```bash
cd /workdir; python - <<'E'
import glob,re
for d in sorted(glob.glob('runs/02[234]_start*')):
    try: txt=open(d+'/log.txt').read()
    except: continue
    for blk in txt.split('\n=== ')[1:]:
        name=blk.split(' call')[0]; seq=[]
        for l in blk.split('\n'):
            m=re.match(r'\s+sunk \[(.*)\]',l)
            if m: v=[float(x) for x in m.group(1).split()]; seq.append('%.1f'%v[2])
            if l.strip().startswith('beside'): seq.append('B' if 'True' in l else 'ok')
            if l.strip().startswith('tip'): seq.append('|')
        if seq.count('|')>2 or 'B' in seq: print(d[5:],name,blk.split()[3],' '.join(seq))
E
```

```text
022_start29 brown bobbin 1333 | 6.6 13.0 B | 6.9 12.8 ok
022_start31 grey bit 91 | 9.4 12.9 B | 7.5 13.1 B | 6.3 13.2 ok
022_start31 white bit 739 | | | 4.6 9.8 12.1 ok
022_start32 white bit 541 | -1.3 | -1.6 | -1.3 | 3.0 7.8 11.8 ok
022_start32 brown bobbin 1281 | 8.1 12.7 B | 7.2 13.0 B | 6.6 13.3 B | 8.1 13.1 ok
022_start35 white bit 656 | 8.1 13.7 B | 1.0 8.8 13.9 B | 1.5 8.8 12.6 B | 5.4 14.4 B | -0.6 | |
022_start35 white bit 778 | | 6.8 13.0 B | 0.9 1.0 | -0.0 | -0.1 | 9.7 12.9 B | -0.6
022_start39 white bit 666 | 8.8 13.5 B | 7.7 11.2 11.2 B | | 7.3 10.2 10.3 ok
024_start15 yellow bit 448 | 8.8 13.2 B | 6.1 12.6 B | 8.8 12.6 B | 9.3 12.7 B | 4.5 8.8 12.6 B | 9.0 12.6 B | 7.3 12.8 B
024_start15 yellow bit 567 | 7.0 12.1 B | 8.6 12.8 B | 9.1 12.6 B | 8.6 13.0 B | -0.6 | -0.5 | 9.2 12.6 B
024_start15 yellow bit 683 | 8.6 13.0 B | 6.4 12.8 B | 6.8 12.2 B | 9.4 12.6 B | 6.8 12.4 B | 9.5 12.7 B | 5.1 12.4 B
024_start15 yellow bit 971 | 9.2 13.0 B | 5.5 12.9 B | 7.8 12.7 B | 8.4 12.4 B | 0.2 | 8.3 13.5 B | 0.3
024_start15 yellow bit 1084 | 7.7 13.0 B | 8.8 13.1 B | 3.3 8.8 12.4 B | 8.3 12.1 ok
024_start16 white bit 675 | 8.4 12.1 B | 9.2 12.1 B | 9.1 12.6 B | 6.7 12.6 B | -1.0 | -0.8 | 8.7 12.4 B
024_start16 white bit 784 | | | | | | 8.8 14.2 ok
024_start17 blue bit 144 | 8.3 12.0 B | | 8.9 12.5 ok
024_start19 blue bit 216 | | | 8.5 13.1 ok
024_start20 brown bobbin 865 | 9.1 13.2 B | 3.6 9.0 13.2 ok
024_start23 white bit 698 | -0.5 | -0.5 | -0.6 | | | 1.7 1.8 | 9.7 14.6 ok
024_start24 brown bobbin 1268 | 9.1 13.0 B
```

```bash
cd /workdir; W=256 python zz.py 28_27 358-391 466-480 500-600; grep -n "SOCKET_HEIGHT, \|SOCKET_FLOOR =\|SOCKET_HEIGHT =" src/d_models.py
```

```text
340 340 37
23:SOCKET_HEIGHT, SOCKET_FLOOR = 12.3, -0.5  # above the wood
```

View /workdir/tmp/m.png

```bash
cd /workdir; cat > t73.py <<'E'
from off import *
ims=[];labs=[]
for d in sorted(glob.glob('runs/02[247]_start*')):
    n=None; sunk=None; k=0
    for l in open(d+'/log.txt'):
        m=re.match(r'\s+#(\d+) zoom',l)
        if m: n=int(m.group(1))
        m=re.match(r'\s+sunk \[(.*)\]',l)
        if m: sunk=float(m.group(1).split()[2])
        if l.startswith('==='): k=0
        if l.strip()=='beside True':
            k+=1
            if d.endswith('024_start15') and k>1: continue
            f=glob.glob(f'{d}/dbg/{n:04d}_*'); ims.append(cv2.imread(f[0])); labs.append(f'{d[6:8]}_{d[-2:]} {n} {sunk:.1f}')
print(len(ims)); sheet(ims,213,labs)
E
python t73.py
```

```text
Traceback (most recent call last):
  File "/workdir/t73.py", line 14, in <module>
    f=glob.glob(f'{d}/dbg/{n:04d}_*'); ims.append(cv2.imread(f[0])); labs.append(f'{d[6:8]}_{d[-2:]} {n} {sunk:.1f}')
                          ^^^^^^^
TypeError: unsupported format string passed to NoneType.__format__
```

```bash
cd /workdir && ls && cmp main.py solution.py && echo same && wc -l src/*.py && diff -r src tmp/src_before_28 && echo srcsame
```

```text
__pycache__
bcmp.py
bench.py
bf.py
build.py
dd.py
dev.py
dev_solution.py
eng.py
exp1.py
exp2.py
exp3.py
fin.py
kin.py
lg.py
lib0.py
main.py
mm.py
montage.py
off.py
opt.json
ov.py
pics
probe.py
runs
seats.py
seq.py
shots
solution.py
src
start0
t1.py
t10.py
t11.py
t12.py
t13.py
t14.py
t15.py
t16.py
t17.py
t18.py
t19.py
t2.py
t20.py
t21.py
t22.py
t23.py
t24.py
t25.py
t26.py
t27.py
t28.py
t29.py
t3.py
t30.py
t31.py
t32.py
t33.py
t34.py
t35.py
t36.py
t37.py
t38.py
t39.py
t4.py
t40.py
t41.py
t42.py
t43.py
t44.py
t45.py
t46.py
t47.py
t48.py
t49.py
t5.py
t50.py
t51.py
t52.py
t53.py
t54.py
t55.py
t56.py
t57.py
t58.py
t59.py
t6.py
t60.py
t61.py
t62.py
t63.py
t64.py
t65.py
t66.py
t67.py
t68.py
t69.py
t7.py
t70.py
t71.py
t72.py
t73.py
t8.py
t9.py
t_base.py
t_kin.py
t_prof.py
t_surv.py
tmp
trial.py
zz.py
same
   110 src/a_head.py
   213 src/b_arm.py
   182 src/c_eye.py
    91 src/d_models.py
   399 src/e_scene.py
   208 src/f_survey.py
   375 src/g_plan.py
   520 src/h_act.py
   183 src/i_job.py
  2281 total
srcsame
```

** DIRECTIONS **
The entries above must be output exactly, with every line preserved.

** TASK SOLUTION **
```bash
cd /workdir; python - <<'E'
import glob,re
for d in sorted(glob.glob('runs/02[234]_start*')):
    try: txt=open(d+'/log.txt').read()
    except: continue
    for blk in txt.split('\n=== ')[1:]:
        name=blk.split(' call')[0]; seq=[]
        for l in blk.split('\n'):
            m=re.match(r'\s+sunk \[(.*)\]',l)
            if m: v=[float(x) for x in m.group(1).split()]; seq.append('%.1f'%v[2])
            if l.strip().startswith('beside'): seq.append('B' if 'True' in l else 'ok')
            if l.strip().startswith('tip'): seq.append('|')
        if seq.count('|')>2 or 'B' in seq: print(d[5:],name,blk.split()[3],' '.join(seq))
E
```

```text
022_start29 brown bobbin 1333 | 6.6 13.0 B | 6.9 12.8 ok
022_start31 grey bit 91 | 9.4 12.9 B | 7.5 13.1 B | 6.3 13.2 ok
022_start31 white bit 739 | | | 4.6 9.8 12.1 ok
022_start32 white bit 541 | -1.3 | -1.6 | -1.3 | 3.0 7.8 11.8 ok
022_start32 brown bobbin 1281 | 8.1 12.7 B | 7.2 13.0 B | 6.6 13.3 B | 8.1 13.1 ok
022_start35 white bit 656 | 8.1 13.7 B | 1.0 8.8 13.9 B | 1.5 8.8 12.6 B | 5.4 14.4 B | -0.6 | |
022_start35 white bit 778 | | 6.8 13.0 B | 0.9 1.0 | -0.0 | -0.1 | 9.7 12.9 B | -0.6
022_start39 white bit 666 | 8.8 13.5 B | 7.7 11.2 11.2 B | | 7.3 10.2 10.3 ok
024_start15 yellow bit 448 | 8.8 13.2 B | 6.1 12.6 B | 8.8 12.6 B | 9.3 12.7 B | 4.5 8.8 12.6 B | 9.0 12.6 B | 7.3 12.8 B
024_start15 yellow bit 567 | 7.0 12.1 B | 8.6 12.8 B | 9.1 12.6 B | 8.6 13.0 B | -0.6 | -0.5 | 9.2 12.6 B
024_start15 yellow bit 683 | 8.6 13.0 B | 6.4 12.8 B | 6.8 12.2 B | 9.4 12.6 B | 6.8 12.4 B | 9.5 12.7 B | 5.1 12.4 B
024_start15 yellow bit 971 | 9.2 13.0 B | 5.5 12.9 B | 7.8 12.7 B | 8.4 12.4 B | 0.2 | 8.3 13.5 B | 0.3
024_start15 yellow bit 1084 | 7.7 13.0 B | 8.8 13.1 B | 3.3 8.8 12.4 B | 8.3 12.1 ok
024_start16 white bit 675 | 8.4 12.1 B | 9.2 12.1 B | 9.1 12.6 B | 6.7 12.6 B | -1.0 | -0.8 | 8.7 12.4 B
024_start16 white bit 784 | | | | | | 8.8 14.2 ok
024_start17 blue bit 144 | 8.3 12.0 B | | 8.9 12.5 ok
024_start19 blue bit 216 | | | 8.5 13.1 ok
024_start20 brown bobbin 865 | 9.1 13.2 B | 3.6 9.0 13.2 ok
024_start23 white bit 698 | -0.5 | -0.5 | -0.6 | | | 1.7 1.8 | 9.7 14.6 ok
024_start24 brown bobbin 1268 | 9.1 13.0 B
```

```bash
cd /workdir; W=256 python zz.py 28_27 358-391 466-480 500-600; grep -n "SOCKET_HEIGHT, \|SOCKET_FLOOR =\|SOCKET_HEIGHT =" src/d_models.py
```

```text
340 340 37
23:SOCKET_HEIGHT, SOCKET_FLOOR = 12.3, -0.5  # above the wood
```

View /workdir/tmp/m.png

```bash
cd /workdir; cat > t73.py <<'E'
from off import *
ims=[];labs=[]
for d in sorted(glob.glob('runs/02[247]_start*')):
    n=None; sunk=None; k=0
    for l in open(d+'/log.txt'):
        m=re.match(r'\s+#(\d+) zoom',l)
        if m: n=int(m.group(1))
        m=re.match(r'\s+sunk \[(.*)\]',l)
        if m: sunk=float(m.group(1).split()[2])
        if l.startswith('==='): k=0
        if l.strip()=='beside True':
            k+=1
            if d.endswith('024_start15') and k>1: continue
            f=glob.glob(f'{d}/dbg/{n:04d}_*'); ims.append(cv2.imread(f[0])); labs.append(f'{d[6:8]}_{d[-2:]} {n} {sunk:.1f}')
print(len(ims)); sheet(ims,213,labs)
E
python t73.py
```

```text
Traceback (most recent call last):
  File "/workdir/t73.py", line 14, in <module>
    f=glob.glob(f'{d}/dbg/{n:04d}_*'); ims.append(cv2.imread(f[0])); labs.append(f'{d[6:8]}_{d[-2:]} {n} {sunk:.1f}')
                          ^^^^^^^
TypeError: unsupported format string passed to NoneType.__format__
```

```bash
cd /workdir && ls && cmp main.py solution.py && echo same && wc -l src/*.py && diff -r src tmp/src_before_28 && echo srcsame
```

```text
__pycache__
bcmp.py
bench.py
bf.py
build.py
dd.py
dev.py
dev_solution.py
eng.py
exp1.py
exp2.py
exp3.py
fin.py
kin.py
lg.py
lib0.py
main.py
mm.py
montage.py
off.py
opt.json
ov.py
pics
probe.py
runs
seats.py
seq.py
shots
solution.py
src
start0
t1.py
t10.py
t11.py
t12.py
t13.py
t14.py
t15.py
t16.py
t17.py
t18.py
t19.py
t2.py
t20.py
t21.py
t22.py
t23.py
t24.py
t25.py
t26.py
t27.py
t28.py
t29.py
t3.py
t30.py
t31.py
t32.py
t33.py
t34.py
t35.py
t36.py
t37.py
t38.py
t39.py
t4.py
t40.py
t41.py
t42.py
t43.py
t44.py
t45.py
t46.py
t47.py
t48.py
t49.py
t5.py
t50.py
t51.py
t52.py
t53.py
t54.py
t55.py
t56.py
t57.py
t58.py
t59.py
t6.py
t60.py
t61.py
t62.py
t63.py
t64.py
t65.py
t66.py
t67.py
t68.py
t69.py
t7.py
t70.py
t71.py
t72.py
t73.py
t8.py
t9.py
t_base.py
t_kin.py
t_prof.py
t_surv.py
tmp
trial.py
zz.py
same
   110 src/a_head.py
   213 src/b_arm.py
   182 src/c_eye.py
    91 src/d_models.py
   399 src/e_scene.py
   208 src/f_survey.py
   375 src/g_plan.py
   520 src/h_act.py
   183 src/i_job.py
  2281 total
srcsame
```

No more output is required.